Hong Kong activist Father Franco Mella yesterday called on the Vietnamese
government to spare the lives of 2 elderly Hongkongers on death row in the
country.
With support from Amnesty International, the Italian Catholic priest launched
the appeal outside Mong Kok East station. More than 500 people had signed by
last night.
The 2 men were part of a group of 5 ethnic Chinese arrested in Vietnam's
Guangnam province in May 2008 for trafficking more than 7 tonnes of cannabis
resin.
All 5 - now aged between 57 and 67 - received the death penalty in May 2010.
"The men can be executed at any moment," said Mella, who has rallied against
the use of the death penalty across the globe, particularly on the mainland.

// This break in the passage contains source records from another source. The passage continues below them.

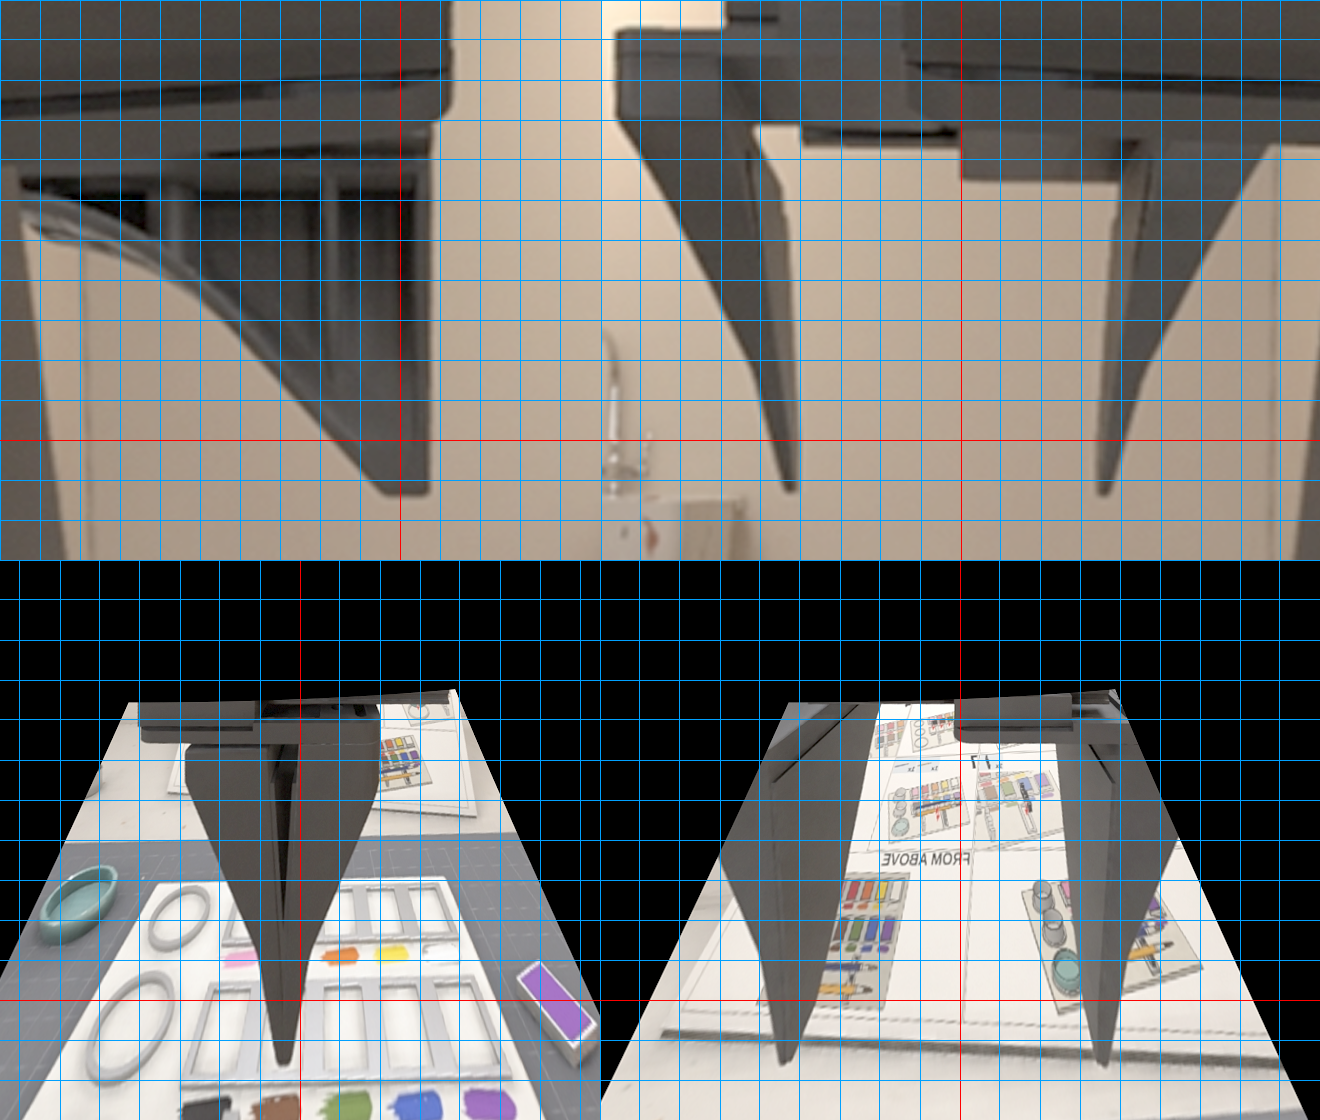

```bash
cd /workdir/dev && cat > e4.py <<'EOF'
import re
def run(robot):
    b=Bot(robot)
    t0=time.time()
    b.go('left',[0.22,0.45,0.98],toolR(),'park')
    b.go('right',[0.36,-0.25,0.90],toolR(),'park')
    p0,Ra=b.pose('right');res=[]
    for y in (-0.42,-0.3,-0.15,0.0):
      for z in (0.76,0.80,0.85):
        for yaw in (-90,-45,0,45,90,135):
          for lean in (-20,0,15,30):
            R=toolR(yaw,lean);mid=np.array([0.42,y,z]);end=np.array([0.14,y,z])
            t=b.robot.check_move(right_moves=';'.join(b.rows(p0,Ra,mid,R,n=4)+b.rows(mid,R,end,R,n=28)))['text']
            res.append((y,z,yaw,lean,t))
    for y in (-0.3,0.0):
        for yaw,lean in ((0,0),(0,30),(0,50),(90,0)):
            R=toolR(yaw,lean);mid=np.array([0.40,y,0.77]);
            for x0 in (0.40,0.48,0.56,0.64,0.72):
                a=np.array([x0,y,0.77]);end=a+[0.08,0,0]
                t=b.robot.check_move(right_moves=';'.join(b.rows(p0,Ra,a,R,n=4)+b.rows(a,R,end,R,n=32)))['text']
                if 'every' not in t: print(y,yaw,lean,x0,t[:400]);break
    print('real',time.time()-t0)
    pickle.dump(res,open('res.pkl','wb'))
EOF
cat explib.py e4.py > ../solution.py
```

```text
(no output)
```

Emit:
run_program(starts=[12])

"Hong Kong does not have the death penalty, so it should try to convince the
Vietnamese government not to kill the men."
Between 2003 and June last year, at least 75 Hong Kong citizens were sentenced
to death or executed abroad, according to Amnesty International figures.
Connie Chan Man-wai, a senior campaigner with the rights group, said the drive
to attract support would continue for two weeks. The petition will then be
taken to the Vietnamese consulate in Wan Chai.
One of the convicted Hongkongers, 67-year-old Ngan Chiu-kuen, had been
ill-treated by the prison authorities and denied access to medical services
despite his failing health, the group said.
Mella, who first came to Hong Kong in 1974, is a well-known human rights
activist. He first took up the cause of the city's homeless and impoverished,
at one point joining a squatter camp in Diamond Hill.
Since then he has championed a variety of causes with some success. He is
particularly known for helping boat families in the former Yau Ma Tei typhoon
shelter in the 1980s, and as a tireless campaigner for right of abode for
cross-border families.
He once went without food for 5 days in support of 7 men who were jailed over a
fatal fire in Immigration Tower that started during an abode-seekers' protest
in 2000.
In 2011 he was denied a visa to visit the mainland, a decision that Mella put
down to troubled relations between Beijing and the Vatican.